Chapitre 40
— Eh bien, miss Dashwood, dit Mrs. Jennings, souriant d’un air sagace, aussitôt que le gentleman se fut retiré, je ne vous demande pas ce que le Colonel vous a dit ; car bien que, sur mon honneur, je me sois efforcée de rester hors de portée de voix, je n’ai pu m’empêcher d’en surprendre suffisamment pour comprendre ce qu’il voulait. Et je vous assure que je n’ai, de ma vie, été plus contente, et que je vous en souhaite bien du bonheur, du fond du cœur.

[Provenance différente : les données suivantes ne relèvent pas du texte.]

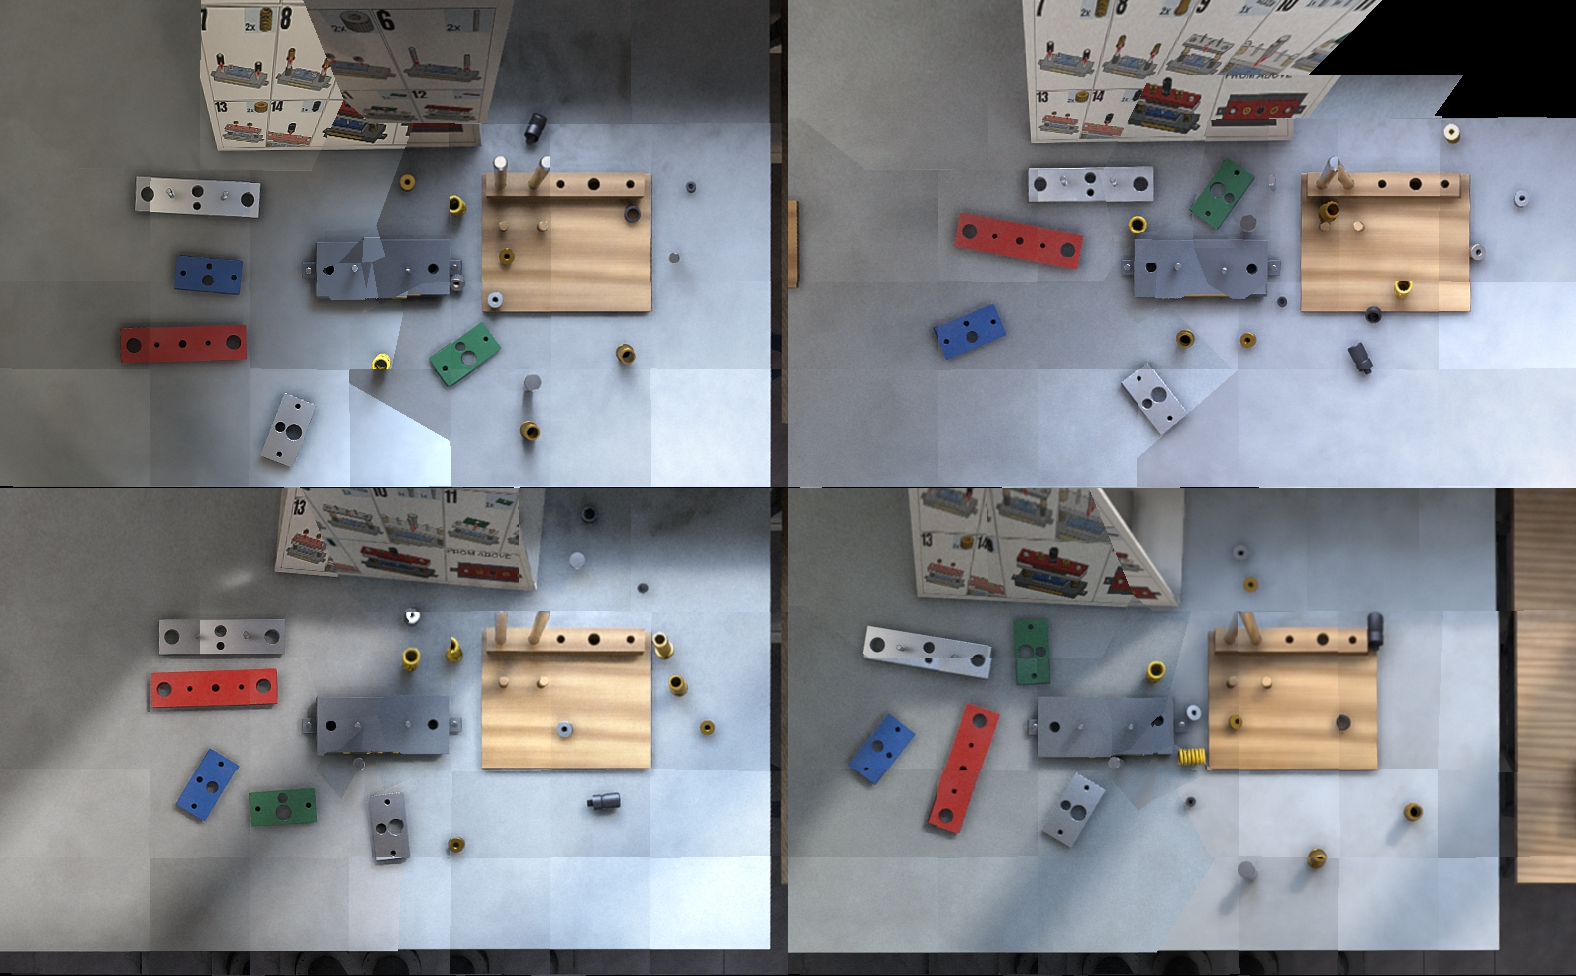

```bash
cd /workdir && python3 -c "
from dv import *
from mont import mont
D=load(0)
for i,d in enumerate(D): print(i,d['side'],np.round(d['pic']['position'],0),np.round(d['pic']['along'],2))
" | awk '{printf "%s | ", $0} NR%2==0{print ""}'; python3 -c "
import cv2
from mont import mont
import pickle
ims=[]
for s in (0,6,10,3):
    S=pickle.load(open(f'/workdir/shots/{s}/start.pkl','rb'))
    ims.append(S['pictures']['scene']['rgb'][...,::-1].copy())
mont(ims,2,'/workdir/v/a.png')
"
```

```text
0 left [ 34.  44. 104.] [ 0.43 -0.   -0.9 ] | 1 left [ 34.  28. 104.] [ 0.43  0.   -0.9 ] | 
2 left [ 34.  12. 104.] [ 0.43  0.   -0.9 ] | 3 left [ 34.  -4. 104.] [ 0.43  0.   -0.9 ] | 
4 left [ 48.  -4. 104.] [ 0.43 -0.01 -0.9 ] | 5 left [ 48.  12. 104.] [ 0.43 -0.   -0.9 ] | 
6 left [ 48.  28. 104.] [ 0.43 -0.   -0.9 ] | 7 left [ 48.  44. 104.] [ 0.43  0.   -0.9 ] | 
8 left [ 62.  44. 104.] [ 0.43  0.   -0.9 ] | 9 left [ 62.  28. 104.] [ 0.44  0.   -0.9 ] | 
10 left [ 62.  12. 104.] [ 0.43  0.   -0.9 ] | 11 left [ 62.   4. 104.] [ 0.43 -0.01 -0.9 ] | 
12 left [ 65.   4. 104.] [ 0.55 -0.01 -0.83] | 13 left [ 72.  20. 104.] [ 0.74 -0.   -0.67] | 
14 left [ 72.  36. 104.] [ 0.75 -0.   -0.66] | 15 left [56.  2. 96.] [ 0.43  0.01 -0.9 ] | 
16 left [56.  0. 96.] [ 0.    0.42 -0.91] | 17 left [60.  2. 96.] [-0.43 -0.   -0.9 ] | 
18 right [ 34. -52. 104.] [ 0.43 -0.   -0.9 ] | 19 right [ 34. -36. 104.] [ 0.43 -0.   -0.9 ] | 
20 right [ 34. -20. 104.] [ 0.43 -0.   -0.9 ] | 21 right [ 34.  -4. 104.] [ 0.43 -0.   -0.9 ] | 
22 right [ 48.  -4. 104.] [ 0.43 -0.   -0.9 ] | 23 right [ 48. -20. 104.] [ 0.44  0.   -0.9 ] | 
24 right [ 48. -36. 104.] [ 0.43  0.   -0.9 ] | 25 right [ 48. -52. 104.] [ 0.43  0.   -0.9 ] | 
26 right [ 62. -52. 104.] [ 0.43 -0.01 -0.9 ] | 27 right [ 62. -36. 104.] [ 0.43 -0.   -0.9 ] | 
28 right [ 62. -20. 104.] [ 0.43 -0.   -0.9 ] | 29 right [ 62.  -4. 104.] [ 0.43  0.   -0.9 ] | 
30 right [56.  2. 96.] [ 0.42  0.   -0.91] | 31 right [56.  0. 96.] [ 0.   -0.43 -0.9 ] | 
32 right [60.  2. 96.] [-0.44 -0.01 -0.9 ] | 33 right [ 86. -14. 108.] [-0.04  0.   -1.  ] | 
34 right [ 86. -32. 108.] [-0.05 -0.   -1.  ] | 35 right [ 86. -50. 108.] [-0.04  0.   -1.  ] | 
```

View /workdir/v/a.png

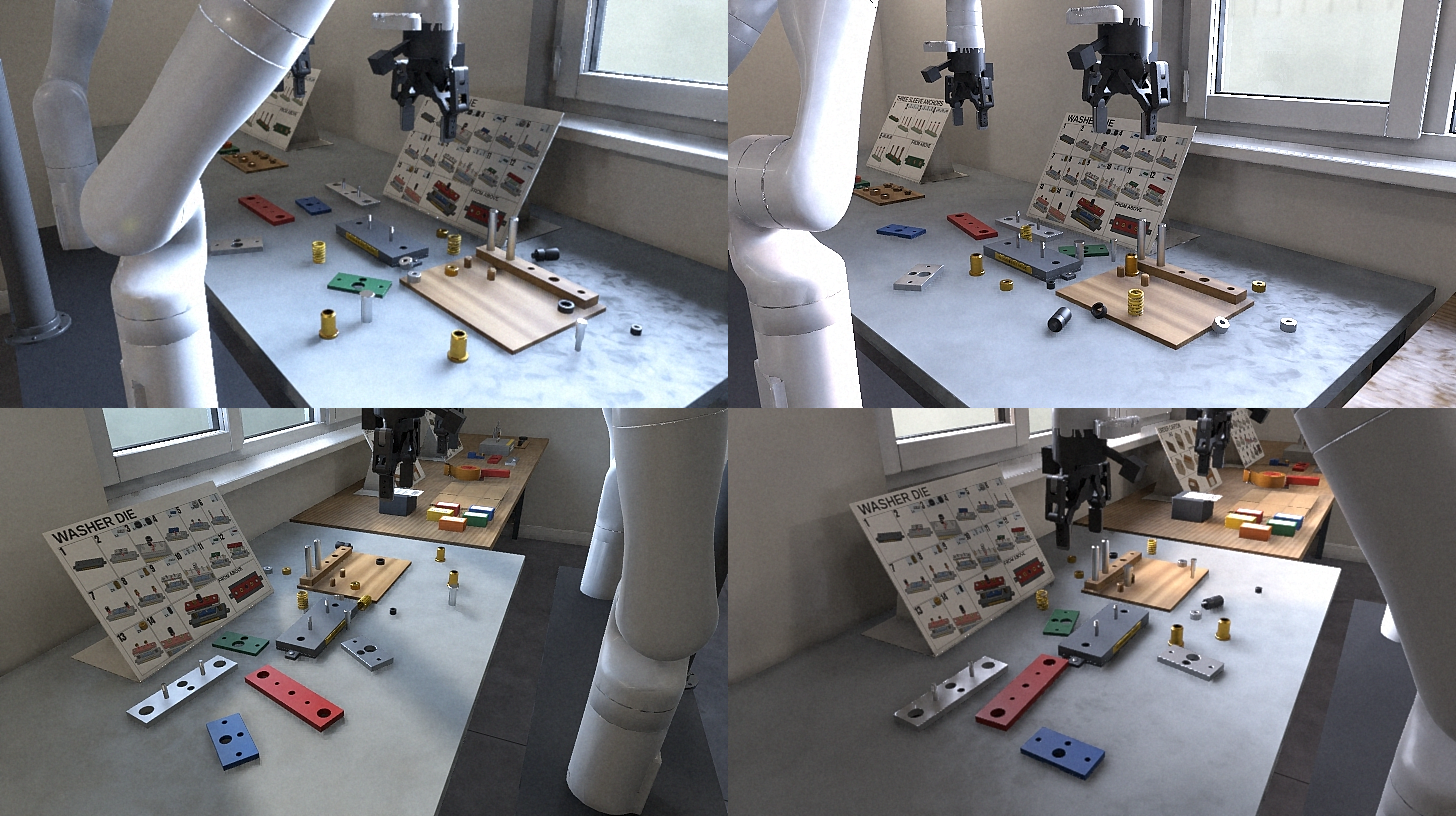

— Merci, madame, dit Elinor. C’est une affaire qui me cause beaucoup de joie ; et je suis très sensible à la bonté du colonel Brandon. Il n’y a pas beaucoup d’hommes qui agiraient comme il l’a fait. Peu de gens ont le cœur aussi compatissant ! Je n’ai, de ma vie, été aussi étonnée.
— Seigneur ! Ma chérie, vous êtes fort modeste ! Moi, je n’en suis pas étonnée le moins du monde, car je me suis souvent dit, dernièrement, qu’il n’y avait rien de plus probable.
— Vous en parlez d’après votre connaissance de la bienveillance générale du Colonel ; mais vous ne pouviez tout de même pas prévoir que l’occasion se présenterait si vite.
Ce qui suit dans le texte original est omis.